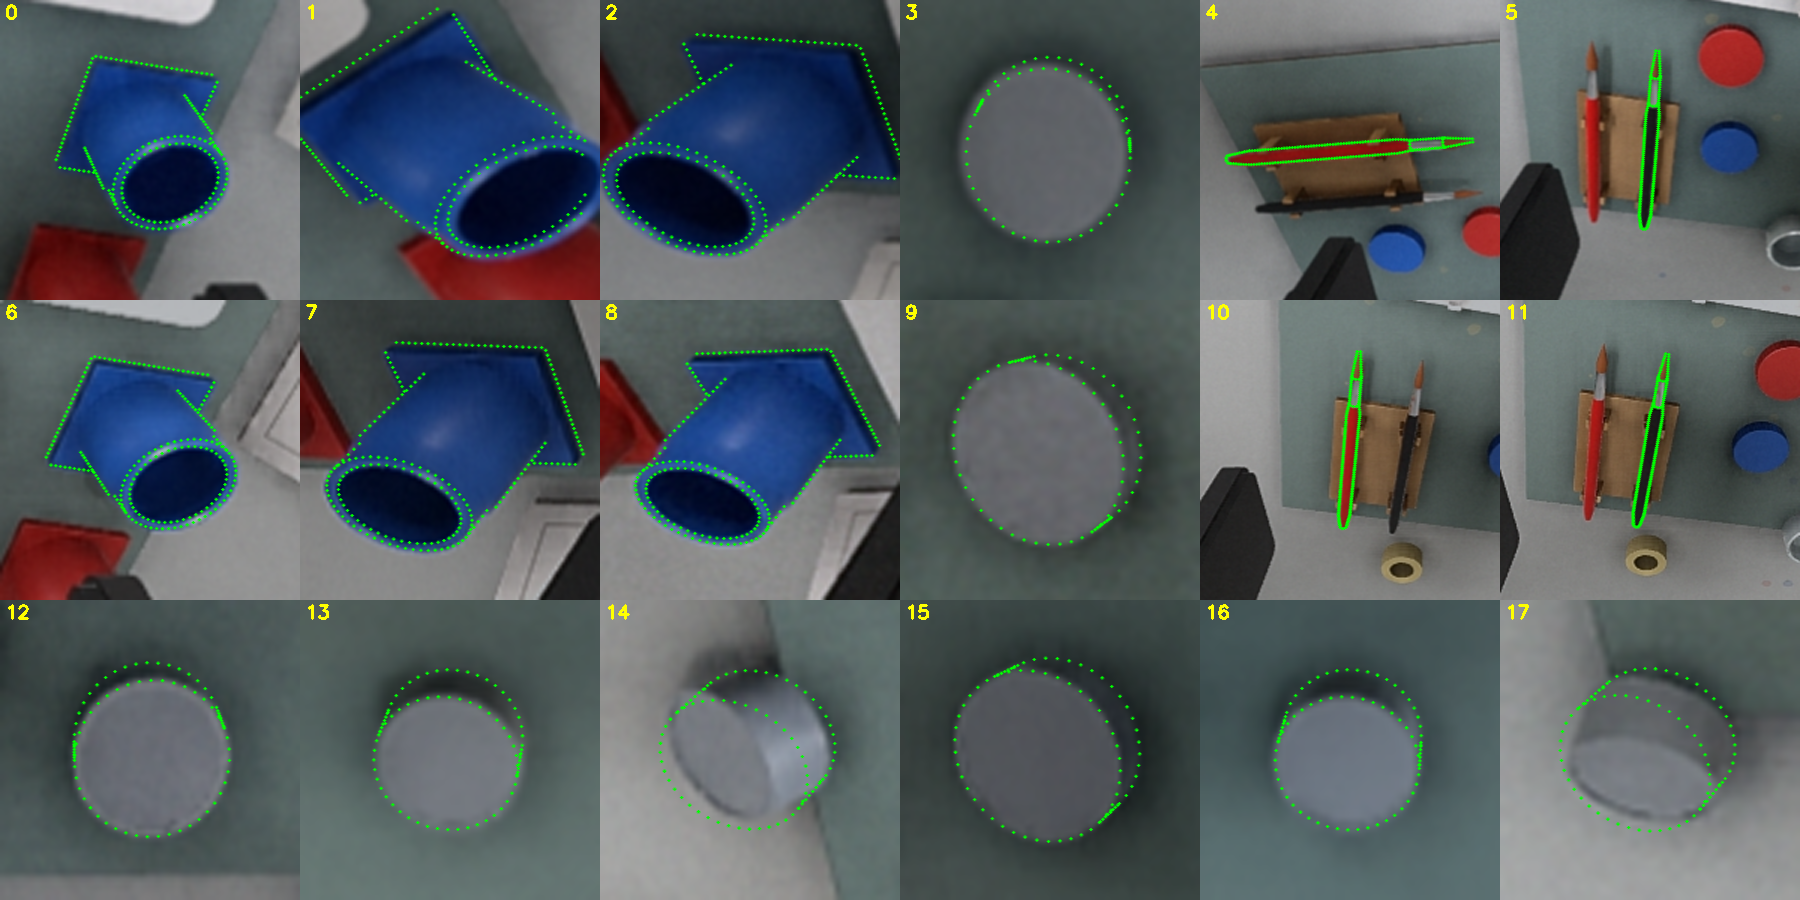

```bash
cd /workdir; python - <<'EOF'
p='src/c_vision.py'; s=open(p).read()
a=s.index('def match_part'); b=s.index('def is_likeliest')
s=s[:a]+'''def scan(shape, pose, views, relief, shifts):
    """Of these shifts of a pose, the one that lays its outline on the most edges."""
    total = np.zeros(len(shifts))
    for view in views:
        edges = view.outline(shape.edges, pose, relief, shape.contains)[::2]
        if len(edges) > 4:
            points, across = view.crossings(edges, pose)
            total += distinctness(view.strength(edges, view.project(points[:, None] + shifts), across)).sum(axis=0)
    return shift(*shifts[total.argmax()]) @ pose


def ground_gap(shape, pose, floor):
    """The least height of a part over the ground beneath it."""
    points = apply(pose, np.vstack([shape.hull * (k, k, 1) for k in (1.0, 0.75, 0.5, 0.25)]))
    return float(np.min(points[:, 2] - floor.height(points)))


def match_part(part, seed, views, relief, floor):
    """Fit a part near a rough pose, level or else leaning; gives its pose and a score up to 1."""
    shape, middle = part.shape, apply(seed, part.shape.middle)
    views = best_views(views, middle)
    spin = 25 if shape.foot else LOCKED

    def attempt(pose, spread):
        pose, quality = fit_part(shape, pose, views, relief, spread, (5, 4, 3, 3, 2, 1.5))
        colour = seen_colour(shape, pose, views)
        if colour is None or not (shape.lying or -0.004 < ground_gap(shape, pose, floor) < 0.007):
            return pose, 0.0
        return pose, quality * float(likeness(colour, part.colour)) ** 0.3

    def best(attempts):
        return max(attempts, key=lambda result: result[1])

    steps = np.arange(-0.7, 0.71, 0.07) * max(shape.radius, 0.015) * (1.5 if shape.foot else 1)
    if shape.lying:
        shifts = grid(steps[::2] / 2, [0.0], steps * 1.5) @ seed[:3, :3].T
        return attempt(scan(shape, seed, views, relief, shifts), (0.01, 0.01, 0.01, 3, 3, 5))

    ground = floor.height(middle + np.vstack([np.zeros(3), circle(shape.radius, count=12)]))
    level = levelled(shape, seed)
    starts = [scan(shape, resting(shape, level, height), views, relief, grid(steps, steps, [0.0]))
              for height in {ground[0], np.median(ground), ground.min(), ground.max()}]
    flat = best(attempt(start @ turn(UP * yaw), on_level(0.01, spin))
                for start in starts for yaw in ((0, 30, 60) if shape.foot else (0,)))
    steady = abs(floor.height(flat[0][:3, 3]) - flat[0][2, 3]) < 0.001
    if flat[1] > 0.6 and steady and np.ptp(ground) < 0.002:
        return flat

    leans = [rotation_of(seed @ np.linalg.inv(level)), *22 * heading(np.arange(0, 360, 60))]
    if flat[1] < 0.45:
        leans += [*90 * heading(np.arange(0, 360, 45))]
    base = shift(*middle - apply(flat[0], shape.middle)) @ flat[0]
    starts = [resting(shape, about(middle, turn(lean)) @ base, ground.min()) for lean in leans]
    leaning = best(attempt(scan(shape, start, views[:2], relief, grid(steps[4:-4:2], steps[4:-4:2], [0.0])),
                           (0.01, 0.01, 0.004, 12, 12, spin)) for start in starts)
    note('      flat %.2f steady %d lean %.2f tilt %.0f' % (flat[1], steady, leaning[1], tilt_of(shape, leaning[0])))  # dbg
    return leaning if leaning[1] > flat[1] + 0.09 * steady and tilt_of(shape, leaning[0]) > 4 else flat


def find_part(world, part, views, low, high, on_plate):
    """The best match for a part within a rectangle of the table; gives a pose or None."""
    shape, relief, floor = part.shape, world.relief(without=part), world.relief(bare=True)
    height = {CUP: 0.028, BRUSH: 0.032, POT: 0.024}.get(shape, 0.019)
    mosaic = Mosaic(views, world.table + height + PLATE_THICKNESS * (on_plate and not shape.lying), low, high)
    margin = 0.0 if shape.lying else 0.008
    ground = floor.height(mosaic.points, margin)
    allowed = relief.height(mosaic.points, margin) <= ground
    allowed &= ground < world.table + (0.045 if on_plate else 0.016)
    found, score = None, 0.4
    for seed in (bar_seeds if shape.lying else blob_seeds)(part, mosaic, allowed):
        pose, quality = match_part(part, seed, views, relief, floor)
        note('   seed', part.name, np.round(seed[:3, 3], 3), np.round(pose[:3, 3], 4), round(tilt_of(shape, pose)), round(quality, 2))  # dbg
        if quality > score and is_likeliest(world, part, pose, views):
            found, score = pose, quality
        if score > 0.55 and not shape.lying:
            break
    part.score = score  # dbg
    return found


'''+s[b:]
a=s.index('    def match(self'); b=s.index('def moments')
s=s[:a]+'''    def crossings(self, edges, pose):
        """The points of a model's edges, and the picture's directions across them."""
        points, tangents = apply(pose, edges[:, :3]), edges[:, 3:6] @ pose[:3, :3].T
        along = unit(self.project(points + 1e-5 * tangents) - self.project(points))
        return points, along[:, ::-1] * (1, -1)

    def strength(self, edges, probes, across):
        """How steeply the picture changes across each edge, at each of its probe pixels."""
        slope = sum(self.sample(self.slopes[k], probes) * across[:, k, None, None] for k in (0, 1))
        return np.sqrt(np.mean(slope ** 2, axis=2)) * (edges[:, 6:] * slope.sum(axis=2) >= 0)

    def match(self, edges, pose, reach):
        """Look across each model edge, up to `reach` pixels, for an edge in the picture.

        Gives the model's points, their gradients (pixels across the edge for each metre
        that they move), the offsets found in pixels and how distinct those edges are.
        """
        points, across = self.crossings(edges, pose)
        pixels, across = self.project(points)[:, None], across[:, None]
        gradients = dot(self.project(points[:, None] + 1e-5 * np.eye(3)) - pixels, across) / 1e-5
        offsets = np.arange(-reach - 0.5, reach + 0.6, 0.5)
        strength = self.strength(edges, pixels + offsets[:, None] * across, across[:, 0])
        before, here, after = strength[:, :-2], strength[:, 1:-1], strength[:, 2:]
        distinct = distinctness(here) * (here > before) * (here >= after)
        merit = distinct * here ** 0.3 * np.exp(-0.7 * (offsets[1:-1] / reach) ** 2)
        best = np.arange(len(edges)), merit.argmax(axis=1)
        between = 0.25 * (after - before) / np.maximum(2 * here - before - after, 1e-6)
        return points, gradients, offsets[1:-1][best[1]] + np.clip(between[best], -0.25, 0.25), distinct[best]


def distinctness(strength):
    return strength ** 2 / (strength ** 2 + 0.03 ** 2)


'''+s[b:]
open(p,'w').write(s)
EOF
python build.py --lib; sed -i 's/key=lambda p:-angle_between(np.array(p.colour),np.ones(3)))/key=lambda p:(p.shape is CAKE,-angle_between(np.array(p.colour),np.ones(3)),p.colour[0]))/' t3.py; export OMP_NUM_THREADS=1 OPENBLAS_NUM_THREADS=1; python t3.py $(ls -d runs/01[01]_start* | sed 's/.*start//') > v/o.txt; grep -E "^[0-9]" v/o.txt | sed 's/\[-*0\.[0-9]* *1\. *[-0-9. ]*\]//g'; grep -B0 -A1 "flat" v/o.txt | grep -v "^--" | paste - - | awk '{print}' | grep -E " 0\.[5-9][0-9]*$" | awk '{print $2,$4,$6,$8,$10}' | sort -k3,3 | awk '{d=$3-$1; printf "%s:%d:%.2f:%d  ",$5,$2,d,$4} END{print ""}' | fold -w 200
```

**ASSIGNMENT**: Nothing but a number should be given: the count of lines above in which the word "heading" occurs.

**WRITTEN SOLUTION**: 2